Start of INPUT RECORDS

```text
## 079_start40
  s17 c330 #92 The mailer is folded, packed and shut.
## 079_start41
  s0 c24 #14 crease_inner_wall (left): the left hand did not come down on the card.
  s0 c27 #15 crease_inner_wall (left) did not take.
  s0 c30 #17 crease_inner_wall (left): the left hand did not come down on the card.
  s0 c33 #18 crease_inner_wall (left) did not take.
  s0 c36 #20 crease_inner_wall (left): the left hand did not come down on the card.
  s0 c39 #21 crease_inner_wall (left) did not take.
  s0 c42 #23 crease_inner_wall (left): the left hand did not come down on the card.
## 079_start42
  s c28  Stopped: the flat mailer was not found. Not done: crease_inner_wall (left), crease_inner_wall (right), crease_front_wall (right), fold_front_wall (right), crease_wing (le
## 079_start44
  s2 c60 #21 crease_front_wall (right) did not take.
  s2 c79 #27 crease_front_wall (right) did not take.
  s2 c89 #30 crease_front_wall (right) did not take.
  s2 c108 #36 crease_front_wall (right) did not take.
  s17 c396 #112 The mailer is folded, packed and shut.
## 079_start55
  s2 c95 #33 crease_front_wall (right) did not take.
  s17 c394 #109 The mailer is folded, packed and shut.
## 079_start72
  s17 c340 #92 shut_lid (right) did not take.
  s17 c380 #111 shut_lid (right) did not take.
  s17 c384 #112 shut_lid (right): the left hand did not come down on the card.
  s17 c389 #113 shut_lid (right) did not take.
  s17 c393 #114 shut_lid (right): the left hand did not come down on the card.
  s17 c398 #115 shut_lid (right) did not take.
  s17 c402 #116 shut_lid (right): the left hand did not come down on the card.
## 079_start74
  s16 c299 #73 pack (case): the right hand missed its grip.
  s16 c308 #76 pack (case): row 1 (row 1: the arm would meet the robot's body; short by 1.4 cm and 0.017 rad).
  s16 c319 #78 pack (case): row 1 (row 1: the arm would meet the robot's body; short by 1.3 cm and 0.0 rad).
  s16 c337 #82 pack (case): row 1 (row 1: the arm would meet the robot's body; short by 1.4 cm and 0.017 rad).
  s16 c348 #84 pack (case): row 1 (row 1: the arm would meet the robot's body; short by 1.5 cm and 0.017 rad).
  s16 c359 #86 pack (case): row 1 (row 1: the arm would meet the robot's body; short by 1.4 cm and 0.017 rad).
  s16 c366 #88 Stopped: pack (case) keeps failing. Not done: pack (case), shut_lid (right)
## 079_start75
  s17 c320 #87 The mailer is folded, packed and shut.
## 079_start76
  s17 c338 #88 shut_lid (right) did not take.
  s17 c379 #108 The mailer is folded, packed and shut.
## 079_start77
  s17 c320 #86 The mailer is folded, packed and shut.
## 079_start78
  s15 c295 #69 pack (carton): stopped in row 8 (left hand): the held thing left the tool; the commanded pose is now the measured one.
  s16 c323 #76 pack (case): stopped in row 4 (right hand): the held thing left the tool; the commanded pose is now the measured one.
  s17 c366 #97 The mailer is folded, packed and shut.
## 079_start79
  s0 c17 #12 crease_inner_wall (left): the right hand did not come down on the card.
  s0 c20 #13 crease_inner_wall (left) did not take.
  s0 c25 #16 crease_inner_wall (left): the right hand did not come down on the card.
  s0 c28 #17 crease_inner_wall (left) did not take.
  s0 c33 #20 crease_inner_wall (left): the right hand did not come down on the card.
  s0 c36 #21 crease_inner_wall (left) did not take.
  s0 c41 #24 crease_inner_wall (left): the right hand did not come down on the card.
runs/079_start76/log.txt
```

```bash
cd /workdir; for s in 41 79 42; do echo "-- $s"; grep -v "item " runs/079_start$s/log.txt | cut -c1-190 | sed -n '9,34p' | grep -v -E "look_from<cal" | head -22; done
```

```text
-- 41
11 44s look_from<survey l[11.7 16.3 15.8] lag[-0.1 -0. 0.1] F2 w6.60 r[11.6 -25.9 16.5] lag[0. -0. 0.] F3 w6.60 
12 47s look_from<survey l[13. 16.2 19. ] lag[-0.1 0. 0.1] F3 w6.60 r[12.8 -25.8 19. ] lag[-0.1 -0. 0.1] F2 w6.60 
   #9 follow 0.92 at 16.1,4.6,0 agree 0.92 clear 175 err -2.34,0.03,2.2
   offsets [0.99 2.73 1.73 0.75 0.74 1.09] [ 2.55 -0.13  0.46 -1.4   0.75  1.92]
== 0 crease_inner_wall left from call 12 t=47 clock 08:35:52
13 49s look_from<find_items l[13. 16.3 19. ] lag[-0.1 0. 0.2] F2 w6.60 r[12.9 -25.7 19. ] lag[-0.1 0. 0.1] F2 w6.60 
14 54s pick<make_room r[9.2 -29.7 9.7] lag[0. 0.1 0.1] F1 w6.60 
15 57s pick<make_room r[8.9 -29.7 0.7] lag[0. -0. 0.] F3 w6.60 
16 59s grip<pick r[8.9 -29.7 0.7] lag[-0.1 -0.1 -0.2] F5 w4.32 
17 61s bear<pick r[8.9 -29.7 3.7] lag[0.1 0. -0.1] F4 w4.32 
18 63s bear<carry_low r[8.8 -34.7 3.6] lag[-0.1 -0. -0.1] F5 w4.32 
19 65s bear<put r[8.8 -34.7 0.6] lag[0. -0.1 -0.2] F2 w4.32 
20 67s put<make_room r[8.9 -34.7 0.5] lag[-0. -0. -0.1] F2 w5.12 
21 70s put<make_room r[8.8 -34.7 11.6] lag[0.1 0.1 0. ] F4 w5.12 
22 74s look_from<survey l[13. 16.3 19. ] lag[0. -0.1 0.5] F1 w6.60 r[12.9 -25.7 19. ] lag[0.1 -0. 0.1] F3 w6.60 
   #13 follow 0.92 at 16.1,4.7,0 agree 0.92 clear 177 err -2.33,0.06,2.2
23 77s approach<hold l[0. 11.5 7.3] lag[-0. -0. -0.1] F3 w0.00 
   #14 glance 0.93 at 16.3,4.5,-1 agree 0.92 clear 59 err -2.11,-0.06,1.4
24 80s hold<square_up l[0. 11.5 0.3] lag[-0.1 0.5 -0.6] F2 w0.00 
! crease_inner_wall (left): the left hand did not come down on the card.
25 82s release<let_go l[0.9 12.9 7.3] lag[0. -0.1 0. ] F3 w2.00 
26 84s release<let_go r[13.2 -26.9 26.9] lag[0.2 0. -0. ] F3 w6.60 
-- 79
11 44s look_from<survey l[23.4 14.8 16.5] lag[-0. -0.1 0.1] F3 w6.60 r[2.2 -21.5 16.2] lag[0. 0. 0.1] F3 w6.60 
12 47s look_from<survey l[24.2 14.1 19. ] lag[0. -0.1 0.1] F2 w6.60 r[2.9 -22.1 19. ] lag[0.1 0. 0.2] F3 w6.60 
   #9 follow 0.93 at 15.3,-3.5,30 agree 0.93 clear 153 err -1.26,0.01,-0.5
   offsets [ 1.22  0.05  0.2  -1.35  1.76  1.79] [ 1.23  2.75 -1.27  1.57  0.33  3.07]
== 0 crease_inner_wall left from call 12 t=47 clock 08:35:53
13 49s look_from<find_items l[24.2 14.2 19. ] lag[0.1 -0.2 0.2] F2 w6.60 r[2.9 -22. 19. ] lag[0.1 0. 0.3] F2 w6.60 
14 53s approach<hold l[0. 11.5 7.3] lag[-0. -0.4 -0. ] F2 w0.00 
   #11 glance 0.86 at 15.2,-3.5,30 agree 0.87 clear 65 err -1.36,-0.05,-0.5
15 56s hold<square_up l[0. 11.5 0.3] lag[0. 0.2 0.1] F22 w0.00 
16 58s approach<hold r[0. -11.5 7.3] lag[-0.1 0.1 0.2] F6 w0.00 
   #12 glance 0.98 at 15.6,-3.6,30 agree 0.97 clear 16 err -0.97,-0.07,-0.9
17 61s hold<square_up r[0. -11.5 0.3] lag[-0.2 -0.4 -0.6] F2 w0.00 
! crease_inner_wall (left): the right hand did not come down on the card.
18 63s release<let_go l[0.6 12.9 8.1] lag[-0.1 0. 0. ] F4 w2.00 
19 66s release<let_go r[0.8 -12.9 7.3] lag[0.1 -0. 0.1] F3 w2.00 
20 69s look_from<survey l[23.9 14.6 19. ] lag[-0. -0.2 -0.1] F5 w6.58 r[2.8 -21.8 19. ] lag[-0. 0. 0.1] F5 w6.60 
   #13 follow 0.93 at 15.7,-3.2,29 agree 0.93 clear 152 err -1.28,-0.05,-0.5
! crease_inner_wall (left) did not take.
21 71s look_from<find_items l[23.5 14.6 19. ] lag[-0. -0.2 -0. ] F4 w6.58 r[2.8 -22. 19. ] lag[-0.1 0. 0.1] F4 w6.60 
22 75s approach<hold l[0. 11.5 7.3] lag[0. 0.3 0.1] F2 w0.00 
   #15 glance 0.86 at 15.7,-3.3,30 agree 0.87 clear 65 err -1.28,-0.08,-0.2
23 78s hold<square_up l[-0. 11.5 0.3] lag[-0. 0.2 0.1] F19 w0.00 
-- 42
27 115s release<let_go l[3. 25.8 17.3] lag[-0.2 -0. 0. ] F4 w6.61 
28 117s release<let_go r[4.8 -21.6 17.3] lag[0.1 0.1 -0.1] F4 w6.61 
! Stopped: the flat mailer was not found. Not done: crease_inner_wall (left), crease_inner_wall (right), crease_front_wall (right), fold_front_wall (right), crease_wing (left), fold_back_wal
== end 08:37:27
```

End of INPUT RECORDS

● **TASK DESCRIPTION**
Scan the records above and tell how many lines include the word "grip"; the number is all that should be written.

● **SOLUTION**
2